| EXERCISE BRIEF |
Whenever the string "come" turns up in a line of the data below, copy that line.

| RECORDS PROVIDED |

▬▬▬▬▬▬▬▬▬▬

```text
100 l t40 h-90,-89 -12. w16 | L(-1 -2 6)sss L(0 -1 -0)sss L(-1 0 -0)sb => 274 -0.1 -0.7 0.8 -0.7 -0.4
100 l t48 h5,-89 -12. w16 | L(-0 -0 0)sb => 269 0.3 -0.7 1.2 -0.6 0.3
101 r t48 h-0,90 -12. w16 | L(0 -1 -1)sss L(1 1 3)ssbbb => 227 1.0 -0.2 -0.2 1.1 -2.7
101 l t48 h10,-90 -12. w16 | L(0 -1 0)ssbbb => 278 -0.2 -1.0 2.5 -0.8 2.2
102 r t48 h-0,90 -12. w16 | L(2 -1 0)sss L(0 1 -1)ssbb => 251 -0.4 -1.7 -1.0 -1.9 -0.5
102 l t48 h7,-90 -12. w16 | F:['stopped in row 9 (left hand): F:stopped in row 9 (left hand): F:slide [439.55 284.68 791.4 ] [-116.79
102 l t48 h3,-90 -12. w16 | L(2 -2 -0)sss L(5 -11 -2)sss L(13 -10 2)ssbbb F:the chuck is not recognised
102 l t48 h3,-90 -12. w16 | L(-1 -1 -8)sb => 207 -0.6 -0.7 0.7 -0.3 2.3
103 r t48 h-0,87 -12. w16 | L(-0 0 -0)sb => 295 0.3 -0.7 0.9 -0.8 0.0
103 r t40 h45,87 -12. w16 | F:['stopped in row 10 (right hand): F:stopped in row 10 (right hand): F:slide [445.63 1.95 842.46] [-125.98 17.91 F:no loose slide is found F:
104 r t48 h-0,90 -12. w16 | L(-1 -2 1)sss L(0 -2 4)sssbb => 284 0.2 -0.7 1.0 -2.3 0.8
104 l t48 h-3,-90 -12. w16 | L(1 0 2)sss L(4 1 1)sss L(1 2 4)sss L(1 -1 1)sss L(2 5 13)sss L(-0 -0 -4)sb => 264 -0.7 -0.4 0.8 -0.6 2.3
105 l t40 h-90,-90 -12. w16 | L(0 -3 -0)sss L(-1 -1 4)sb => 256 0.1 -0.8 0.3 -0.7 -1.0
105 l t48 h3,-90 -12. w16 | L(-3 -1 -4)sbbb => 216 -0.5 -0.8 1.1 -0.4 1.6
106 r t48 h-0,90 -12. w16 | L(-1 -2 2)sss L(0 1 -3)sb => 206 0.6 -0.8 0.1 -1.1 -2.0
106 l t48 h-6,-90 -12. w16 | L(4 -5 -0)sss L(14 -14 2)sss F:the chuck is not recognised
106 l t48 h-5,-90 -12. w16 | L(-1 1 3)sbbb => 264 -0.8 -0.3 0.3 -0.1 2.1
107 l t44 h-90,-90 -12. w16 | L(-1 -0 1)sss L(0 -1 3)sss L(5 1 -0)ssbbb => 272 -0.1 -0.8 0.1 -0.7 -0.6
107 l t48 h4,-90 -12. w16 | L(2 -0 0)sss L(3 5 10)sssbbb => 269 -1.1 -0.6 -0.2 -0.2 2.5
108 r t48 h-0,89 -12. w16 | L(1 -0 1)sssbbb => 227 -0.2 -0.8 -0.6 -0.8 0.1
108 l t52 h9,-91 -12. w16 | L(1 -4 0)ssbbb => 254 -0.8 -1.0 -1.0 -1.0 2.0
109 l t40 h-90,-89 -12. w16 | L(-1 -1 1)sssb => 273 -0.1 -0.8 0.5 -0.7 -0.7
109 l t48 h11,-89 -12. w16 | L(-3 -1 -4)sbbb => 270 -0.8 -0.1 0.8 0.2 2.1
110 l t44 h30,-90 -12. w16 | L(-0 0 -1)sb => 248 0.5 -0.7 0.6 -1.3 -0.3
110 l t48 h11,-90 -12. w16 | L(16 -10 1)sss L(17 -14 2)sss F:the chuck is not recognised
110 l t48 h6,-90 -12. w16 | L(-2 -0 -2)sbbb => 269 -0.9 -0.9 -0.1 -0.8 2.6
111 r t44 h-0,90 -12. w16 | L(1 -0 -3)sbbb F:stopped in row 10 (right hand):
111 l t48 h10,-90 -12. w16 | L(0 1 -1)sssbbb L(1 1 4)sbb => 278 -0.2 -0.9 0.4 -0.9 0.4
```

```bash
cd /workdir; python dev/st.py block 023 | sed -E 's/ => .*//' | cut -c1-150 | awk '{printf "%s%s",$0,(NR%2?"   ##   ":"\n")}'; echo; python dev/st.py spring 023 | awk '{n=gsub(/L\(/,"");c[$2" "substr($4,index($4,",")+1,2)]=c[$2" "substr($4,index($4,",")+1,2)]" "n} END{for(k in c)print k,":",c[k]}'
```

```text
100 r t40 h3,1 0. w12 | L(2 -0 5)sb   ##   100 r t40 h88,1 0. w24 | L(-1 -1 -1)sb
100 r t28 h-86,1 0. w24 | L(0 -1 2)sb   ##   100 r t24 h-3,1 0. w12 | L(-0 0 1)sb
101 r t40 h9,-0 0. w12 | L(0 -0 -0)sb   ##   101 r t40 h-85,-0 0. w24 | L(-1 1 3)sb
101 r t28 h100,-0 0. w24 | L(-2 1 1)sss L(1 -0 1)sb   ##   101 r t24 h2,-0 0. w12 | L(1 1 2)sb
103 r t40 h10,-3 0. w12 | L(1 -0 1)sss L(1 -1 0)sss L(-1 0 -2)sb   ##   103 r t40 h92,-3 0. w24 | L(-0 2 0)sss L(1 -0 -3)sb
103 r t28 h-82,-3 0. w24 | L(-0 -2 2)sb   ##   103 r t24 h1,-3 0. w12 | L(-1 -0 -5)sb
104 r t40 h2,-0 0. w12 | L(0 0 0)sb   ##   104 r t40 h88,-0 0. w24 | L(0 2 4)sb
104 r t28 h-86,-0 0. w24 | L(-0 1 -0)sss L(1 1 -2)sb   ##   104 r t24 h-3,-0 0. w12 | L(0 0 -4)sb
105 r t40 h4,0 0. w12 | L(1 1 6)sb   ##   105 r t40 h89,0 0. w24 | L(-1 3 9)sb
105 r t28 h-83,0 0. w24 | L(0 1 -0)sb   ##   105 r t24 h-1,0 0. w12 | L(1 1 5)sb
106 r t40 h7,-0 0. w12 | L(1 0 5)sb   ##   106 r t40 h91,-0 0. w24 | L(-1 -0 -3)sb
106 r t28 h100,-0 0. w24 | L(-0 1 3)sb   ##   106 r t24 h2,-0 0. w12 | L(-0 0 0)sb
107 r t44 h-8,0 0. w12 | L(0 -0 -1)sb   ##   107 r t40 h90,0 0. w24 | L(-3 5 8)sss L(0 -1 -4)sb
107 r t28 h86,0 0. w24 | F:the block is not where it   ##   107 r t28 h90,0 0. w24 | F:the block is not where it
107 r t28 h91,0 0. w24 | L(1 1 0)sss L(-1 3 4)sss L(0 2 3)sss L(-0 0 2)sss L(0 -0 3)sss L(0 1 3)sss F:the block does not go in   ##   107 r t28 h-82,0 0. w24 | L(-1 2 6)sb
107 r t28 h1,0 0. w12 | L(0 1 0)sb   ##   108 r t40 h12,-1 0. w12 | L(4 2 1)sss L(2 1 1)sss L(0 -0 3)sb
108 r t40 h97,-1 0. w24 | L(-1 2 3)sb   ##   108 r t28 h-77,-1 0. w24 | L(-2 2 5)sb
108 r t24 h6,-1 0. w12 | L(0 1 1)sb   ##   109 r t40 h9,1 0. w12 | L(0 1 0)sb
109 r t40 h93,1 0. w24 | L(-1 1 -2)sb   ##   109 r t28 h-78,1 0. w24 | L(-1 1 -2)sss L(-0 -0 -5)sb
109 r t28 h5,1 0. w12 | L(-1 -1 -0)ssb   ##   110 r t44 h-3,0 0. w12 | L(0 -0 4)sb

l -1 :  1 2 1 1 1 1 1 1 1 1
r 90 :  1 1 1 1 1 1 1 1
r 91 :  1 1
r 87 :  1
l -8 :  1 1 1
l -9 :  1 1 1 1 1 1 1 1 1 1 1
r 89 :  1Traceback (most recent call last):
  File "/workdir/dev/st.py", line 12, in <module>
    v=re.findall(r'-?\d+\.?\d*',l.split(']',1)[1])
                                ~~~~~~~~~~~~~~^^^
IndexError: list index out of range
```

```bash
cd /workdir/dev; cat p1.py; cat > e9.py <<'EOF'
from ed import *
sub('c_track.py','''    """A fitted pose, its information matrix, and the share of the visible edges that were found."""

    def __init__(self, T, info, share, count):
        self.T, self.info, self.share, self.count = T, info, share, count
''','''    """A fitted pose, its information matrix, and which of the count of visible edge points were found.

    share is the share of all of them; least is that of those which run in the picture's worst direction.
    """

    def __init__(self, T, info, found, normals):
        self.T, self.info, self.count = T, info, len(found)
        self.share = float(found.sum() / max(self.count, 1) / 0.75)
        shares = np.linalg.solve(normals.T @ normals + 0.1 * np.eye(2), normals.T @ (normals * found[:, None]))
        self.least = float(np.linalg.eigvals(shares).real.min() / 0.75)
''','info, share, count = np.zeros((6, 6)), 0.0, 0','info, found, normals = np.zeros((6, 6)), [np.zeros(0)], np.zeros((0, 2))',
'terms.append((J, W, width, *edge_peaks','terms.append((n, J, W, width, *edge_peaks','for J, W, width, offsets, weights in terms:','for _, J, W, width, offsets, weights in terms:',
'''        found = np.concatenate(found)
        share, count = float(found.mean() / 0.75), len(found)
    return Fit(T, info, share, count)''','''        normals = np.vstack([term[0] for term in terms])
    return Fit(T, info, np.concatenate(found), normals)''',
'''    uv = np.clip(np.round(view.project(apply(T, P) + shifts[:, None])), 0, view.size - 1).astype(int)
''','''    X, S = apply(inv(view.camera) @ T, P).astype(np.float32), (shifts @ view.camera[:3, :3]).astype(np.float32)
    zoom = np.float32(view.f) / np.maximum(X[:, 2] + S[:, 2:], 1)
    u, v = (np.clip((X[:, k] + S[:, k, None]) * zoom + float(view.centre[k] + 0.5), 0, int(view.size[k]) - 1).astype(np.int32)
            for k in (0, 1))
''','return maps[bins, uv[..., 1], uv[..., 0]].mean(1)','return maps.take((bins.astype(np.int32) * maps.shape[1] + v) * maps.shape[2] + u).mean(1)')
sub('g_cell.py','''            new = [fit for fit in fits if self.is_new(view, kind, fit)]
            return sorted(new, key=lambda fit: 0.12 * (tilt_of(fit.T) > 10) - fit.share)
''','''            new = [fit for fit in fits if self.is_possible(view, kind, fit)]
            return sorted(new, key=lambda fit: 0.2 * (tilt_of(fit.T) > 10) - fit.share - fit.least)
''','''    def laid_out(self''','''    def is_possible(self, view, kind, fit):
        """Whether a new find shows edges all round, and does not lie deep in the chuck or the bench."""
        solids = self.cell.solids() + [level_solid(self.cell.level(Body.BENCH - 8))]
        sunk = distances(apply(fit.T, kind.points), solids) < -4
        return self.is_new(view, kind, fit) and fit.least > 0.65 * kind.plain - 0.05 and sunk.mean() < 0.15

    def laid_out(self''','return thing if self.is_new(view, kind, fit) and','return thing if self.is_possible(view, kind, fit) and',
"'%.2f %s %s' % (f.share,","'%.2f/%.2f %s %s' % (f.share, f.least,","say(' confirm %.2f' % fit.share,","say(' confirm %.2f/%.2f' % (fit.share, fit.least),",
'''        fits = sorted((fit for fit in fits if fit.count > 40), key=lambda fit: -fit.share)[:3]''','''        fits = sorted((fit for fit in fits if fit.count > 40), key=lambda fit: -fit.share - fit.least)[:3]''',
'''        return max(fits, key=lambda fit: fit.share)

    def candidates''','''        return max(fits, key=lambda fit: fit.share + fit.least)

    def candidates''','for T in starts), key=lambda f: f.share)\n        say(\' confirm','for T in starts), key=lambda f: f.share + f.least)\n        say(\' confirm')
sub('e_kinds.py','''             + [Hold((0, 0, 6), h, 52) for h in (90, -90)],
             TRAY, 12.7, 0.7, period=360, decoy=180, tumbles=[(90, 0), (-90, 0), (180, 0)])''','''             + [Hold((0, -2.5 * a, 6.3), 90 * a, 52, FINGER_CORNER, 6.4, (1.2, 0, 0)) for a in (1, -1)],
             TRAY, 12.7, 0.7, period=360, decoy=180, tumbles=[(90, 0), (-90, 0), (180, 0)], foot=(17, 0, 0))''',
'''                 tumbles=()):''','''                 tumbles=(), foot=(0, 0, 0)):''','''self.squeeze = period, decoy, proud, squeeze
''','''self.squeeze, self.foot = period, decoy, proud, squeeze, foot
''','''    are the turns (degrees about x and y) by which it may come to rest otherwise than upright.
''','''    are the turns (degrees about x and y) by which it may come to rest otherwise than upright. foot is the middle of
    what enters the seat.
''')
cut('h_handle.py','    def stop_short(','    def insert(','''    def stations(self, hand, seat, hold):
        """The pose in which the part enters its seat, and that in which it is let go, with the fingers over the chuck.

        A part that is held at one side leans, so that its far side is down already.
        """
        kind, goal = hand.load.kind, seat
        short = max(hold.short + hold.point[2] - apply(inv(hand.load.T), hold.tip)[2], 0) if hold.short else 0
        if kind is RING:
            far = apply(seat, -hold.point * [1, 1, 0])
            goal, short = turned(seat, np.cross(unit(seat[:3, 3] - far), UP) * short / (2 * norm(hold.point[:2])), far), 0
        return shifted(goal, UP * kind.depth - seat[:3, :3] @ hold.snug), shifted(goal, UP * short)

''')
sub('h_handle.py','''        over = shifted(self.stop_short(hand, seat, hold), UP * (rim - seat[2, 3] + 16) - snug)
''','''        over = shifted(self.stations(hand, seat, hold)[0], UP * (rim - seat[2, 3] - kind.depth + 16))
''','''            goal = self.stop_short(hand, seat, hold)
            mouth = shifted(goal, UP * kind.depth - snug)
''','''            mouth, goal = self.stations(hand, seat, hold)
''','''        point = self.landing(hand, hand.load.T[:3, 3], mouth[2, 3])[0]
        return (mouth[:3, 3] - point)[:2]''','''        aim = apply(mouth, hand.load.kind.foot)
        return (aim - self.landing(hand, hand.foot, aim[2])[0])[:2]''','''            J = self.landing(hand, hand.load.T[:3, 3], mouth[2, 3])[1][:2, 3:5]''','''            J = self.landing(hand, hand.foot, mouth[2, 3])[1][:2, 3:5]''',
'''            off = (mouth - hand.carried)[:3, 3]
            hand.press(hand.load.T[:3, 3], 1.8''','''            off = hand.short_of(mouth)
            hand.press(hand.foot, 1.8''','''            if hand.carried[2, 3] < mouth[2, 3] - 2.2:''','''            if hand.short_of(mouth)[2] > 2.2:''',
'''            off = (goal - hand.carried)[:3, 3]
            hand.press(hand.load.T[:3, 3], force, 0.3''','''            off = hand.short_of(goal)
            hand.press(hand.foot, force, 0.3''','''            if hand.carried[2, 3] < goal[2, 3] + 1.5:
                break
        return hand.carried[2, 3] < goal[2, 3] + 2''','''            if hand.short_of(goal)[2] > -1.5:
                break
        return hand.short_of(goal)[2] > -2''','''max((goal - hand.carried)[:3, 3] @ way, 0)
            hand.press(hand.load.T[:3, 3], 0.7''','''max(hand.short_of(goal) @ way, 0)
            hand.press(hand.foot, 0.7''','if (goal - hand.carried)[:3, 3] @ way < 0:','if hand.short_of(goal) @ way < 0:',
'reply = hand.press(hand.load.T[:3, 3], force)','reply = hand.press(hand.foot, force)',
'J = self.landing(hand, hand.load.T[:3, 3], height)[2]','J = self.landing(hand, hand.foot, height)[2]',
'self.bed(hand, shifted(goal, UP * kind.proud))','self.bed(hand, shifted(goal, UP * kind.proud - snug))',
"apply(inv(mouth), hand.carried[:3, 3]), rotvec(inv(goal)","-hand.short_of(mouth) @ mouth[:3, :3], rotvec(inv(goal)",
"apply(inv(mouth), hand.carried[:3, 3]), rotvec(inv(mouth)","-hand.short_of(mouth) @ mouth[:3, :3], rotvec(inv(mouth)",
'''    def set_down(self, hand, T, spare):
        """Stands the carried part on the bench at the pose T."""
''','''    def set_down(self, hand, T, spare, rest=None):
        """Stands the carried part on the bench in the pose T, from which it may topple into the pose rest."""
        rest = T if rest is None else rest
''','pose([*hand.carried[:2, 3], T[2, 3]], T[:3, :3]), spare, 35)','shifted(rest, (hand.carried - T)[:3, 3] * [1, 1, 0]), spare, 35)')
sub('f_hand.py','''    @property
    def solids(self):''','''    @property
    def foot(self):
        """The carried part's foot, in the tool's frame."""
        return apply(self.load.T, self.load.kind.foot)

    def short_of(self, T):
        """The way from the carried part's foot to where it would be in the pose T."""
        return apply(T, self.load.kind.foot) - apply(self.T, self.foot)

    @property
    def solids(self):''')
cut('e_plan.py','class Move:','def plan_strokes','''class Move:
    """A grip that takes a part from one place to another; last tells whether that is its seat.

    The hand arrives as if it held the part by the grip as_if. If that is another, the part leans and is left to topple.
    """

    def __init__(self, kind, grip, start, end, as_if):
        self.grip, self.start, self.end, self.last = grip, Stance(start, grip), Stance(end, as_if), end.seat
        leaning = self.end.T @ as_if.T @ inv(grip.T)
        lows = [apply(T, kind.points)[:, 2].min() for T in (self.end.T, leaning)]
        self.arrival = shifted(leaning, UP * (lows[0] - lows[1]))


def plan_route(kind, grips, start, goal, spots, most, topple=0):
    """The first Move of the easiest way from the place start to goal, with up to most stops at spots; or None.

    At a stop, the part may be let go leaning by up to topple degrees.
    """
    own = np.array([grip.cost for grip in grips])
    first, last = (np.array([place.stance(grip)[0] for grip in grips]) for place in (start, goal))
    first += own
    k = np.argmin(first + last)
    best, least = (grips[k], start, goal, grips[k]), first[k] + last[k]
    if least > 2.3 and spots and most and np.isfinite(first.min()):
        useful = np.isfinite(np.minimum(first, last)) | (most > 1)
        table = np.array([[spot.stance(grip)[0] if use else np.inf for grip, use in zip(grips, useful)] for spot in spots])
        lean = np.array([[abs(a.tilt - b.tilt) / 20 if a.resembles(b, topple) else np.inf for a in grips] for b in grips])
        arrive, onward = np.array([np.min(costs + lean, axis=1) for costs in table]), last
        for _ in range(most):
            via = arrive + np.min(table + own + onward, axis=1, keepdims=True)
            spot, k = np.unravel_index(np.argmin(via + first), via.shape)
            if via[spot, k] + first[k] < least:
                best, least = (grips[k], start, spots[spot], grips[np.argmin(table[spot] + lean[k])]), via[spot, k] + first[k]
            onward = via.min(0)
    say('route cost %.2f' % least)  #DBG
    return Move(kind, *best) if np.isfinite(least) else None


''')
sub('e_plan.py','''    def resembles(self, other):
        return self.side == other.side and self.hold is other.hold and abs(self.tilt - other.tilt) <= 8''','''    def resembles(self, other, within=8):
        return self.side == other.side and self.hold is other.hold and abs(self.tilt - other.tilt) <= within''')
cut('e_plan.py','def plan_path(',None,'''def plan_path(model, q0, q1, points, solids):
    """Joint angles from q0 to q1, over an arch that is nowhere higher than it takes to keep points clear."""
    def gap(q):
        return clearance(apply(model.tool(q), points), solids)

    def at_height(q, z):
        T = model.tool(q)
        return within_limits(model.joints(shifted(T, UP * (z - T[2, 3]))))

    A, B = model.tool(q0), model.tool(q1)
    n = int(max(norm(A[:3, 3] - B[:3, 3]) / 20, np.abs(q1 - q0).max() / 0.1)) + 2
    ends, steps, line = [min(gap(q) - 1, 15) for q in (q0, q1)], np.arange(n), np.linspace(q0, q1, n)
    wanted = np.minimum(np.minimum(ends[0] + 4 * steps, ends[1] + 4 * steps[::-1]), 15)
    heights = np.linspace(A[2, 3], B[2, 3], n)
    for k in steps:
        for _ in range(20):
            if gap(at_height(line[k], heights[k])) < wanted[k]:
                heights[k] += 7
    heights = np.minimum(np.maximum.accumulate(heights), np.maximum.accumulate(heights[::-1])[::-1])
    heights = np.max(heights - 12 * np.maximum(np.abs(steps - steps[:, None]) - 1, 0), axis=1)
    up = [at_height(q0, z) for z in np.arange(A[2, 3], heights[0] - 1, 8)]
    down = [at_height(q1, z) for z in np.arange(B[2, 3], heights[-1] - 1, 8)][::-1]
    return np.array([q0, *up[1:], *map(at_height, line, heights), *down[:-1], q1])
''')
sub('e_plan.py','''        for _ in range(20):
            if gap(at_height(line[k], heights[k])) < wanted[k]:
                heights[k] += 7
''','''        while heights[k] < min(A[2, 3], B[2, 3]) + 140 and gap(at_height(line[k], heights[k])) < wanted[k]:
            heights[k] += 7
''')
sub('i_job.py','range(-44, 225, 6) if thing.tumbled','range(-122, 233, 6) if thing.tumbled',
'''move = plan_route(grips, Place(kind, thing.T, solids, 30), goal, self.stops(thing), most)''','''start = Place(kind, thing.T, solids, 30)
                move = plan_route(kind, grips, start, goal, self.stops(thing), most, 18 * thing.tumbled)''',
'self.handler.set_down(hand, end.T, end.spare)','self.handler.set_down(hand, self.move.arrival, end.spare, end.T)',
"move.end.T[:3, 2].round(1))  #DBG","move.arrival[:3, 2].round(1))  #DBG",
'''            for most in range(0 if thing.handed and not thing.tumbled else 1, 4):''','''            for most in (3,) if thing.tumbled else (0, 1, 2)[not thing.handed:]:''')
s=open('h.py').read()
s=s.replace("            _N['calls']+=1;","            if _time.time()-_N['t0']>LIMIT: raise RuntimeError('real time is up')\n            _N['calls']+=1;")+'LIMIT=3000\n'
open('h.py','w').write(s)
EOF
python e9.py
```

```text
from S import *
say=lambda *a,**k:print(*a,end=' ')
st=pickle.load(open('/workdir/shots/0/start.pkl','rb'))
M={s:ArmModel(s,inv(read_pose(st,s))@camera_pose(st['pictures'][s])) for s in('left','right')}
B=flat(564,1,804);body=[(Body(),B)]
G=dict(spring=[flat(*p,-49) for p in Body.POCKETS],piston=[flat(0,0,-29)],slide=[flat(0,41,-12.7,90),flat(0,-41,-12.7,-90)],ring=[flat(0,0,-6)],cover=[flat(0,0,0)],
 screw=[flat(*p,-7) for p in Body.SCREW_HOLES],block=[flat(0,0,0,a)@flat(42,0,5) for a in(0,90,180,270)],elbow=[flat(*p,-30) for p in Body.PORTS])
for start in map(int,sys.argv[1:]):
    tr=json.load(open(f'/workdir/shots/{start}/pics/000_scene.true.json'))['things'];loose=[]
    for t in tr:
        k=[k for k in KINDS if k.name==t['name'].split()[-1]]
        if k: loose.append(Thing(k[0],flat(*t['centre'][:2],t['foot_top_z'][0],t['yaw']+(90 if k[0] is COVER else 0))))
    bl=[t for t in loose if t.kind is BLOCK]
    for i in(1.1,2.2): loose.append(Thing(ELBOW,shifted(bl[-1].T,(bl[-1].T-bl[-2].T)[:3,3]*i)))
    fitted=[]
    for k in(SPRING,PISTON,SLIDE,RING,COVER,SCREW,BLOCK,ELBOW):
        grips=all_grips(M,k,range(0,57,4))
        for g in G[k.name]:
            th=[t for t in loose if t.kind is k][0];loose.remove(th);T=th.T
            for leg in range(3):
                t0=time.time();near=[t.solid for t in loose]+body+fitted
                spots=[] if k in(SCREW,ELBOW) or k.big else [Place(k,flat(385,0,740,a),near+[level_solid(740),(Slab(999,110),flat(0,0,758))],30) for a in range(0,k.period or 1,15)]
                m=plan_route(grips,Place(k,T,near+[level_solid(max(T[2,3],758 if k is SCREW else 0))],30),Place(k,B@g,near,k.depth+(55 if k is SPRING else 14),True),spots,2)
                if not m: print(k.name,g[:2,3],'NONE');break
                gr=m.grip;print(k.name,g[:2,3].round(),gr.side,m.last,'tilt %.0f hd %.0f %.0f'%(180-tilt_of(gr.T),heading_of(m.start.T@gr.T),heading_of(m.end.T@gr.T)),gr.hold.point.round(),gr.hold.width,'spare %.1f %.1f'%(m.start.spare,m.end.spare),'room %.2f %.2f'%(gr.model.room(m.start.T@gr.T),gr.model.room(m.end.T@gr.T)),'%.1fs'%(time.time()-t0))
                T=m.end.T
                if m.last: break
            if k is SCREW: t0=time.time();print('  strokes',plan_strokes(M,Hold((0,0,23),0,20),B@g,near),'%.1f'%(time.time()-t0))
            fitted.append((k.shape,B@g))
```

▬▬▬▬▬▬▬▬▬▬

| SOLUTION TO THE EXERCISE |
''','''    are the turns (degrees about x and y) by which it may come to rest otherwise than upright.
''','''    are the turns (degrees about x and y) by which it may come to rest otherwise than upright. foot is the middle of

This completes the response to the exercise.